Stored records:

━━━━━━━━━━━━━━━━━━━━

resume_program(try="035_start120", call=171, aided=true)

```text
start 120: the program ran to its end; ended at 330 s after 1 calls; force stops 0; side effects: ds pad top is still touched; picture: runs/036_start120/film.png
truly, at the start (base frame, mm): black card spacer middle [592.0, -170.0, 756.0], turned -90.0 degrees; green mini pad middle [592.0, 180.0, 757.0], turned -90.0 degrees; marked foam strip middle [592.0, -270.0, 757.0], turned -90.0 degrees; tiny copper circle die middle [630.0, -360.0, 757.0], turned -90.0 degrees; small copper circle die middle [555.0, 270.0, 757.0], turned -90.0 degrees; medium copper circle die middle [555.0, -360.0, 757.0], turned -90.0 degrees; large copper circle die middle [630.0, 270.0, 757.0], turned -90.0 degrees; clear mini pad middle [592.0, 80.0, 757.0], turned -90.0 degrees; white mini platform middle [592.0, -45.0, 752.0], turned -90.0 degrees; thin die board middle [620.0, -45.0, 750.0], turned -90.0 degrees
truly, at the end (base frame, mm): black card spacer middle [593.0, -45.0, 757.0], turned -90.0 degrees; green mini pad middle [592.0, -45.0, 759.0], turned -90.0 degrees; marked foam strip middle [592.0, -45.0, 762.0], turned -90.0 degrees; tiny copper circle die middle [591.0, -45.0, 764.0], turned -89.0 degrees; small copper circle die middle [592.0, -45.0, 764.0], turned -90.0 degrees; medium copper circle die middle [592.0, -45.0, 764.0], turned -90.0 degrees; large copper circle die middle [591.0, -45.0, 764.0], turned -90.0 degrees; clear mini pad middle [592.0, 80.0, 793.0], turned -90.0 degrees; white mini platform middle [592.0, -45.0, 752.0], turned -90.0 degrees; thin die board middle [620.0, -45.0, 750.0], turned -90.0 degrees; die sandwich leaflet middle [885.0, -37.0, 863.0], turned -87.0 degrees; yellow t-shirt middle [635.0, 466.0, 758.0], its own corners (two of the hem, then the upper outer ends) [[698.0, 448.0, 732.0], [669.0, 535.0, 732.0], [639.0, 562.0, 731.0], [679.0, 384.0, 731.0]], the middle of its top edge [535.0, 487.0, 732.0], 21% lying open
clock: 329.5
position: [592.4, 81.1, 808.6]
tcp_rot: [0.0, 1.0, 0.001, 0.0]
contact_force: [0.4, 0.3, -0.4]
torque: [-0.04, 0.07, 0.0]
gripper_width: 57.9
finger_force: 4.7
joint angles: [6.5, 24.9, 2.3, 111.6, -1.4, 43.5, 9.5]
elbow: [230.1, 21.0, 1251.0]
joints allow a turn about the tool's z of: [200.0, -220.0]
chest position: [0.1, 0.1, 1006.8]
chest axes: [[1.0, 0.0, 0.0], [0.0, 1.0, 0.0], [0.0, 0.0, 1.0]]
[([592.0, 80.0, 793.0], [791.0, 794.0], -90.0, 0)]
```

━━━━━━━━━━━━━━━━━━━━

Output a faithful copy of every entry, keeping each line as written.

resume_program(try="035_start120", call=171, aided=true)

```text
start 120: the program ran to its end; ended at 330 s after 1 calls; force stops 0; side effects: ds pad top is still touched; picture: runs/036_start120/film.png
truly, at the start (base frame, mm): black card spacer middle [592.0, -170.0, 756.0], turned -90.0 degrees; green mini pad middle [592.0, 180.0, 757.0], turned -90.0 degrees; marked foam strip middle [592.0, -270.0, 757.0], turned -90.0 degrees; tiny copper circle die middle [630.0, -360.0, 757.0], turned -90.0 degrees; small copper circle die middle [555.0, 270.0, 757.0], turned -90.0 degrees; medium copper circle die middle [555.0, -360.0, 757.0], turned -90.0 degrees; large copper circle die middle [630.0, 270.0, 757.0], turned -90.0 degrees; clear mini pad middle [592.0, 80.0, 757.0], turned -90.0 degrees; white mini platform middle [592.0, -45.0, 752.0], turned -90.0 degrees; thin die board middle [620.0, -45.0, 750.0], turned -90.0 degrees
truly, at the end (base frame, mm): black card spacer middle [593.0, -45.0, 757.0], turned -90.0 degrees; green mini pad middle [592.0, -45.0, 759.0], turned -90.0 degrees; marked foam strip middle [592.0, -45.0, 762.0], turned -90.0 degrees; tiny copper circle die middle [591.0, -45.0, 764.0], turned -89.0 degrees; small copper circle die middle [592.0, -45.0, 764.0], turned -90.0 degrees; medium copper circle die middle [592.0, -45.0, 764.0], turned -90.0 degrees; large copper circle die middle [591.0, -45.0, 764.0], turned -90.0 degrees; clear mini pad middle [592.0, 80.0, 793.0], turned -90.0 degrees; white mini platform middle [592.0, -45.0, 752.0], turned -90.0 degrees; thin die board middle [620.0, -45.0, 750.0], turned -90.0 degrees; die sandwich leaflet middle [885.0, -37.0, 863.0], turned -87.0 degrees; yellow t-shirt middle [635.0, 466.0, 758.0], its own corners (two of the hem, then the upper outer ends) [[698.0, 448.0, 732.0], [669.0, 535.0, 732.0], [639.0, 562.0, 731.0], [679.0, 384.0, 731.0]], the middle of its top edge [535.0, 487.0, 732.0], 21% lying open
clock: 329.5
position: [592.4, 81.1, 808.6]
tcp_rot: [0.0, 1.0, 0.001, 0.0]
contact_force: [0.4, 0.3, -0.4]
torque: [-0.04, 0.07, 0.0]
gripper_width: 57.9
finger_force: 4.7
joint angles: [6.5, 24.9, 2.3, 111.6, -1.4, 43.5, 9.5]
elbow: [230.1, 21.0, 1251.0]
joints allow a turn about the tool's z of: [200.0, -220.0]
chest position: [0.1, 0.1, 1006.8]
chest axes: [[1.0, 0.0, 0.0], [0.0, 1.0, 0.0], [0.0, 0.0, 1.0]]
[([592.0, 80.0, 793.0], [791.0, 794.0], -90.0, 0)]
```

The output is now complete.